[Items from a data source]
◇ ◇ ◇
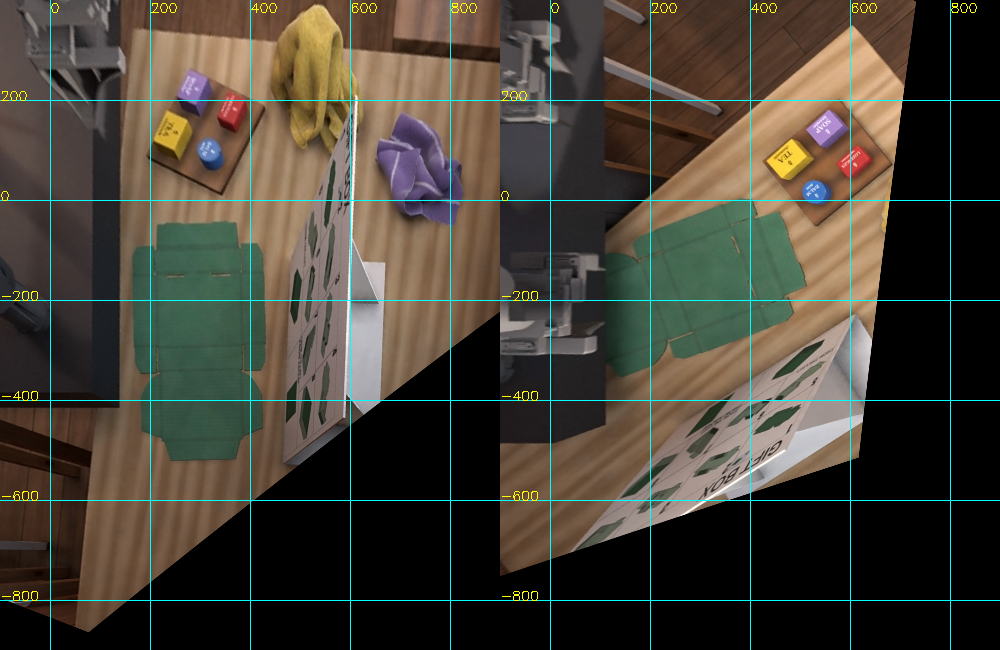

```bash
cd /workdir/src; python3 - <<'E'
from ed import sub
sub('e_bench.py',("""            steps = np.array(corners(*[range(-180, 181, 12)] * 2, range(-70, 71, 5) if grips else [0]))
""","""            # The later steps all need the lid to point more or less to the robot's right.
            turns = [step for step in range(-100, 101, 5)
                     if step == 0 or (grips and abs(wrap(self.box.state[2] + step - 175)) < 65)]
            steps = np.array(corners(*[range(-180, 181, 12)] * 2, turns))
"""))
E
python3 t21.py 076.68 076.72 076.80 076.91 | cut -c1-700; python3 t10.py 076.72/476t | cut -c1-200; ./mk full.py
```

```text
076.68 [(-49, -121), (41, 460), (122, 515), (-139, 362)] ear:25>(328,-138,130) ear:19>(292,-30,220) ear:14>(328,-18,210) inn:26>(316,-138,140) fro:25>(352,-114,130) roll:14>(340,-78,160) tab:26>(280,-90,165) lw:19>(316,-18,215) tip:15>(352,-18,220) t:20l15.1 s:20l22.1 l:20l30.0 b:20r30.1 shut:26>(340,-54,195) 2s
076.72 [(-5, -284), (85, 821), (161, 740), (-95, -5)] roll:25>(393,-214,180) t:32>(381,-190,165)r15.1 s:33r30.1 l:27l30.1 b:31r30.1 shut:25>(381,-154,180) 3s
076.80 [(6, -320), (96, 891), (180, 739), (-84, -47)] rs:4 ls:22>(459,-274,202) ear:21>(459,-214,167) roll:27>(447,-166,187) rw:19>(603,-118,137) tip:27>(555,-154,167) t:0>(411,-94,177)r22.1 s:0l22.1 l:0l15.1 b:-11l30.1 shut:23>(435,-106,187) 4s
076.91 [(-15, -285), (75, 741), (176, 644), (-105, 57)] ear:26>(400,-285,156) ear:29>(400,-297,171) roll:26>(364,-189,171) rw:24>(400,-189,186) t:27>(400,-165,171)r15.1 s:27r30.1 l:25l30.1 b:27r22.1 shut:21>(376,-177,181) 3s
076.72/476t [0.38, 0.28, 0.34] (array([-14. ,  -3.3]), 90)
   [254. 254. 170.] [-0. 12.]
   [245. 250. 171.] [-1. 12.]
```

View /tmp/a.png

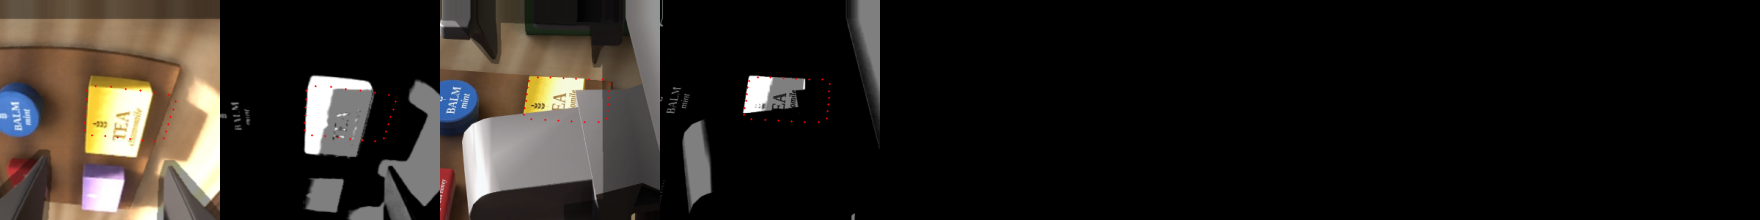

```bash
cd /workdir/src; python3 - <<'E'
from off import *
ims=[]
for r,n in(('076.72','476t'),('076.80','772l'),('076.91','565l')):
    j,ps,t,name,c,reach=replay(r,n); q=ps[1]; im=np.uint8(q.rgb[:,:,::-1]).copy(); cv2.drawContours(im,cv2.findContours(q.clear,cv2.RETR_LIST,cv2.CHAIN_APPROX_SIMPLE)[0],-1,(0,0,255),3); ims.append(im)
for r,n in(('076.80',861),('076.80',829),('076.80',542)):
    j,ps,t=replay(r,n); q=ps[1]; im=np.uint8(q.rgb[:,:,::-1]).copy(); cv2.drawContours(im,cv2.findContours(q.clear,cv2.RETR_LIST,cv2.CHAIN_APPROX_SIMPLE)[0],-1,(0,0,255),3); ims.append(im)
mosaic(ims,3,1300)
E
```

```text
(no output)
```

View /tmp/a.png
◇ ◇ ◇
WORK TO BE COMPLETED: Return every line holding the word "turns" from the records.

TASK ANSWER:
            turns = [step for step in range(-100, 101, 5)
            steps = np.array(corners(*[range(-180, 181, 12)] * 2, turns))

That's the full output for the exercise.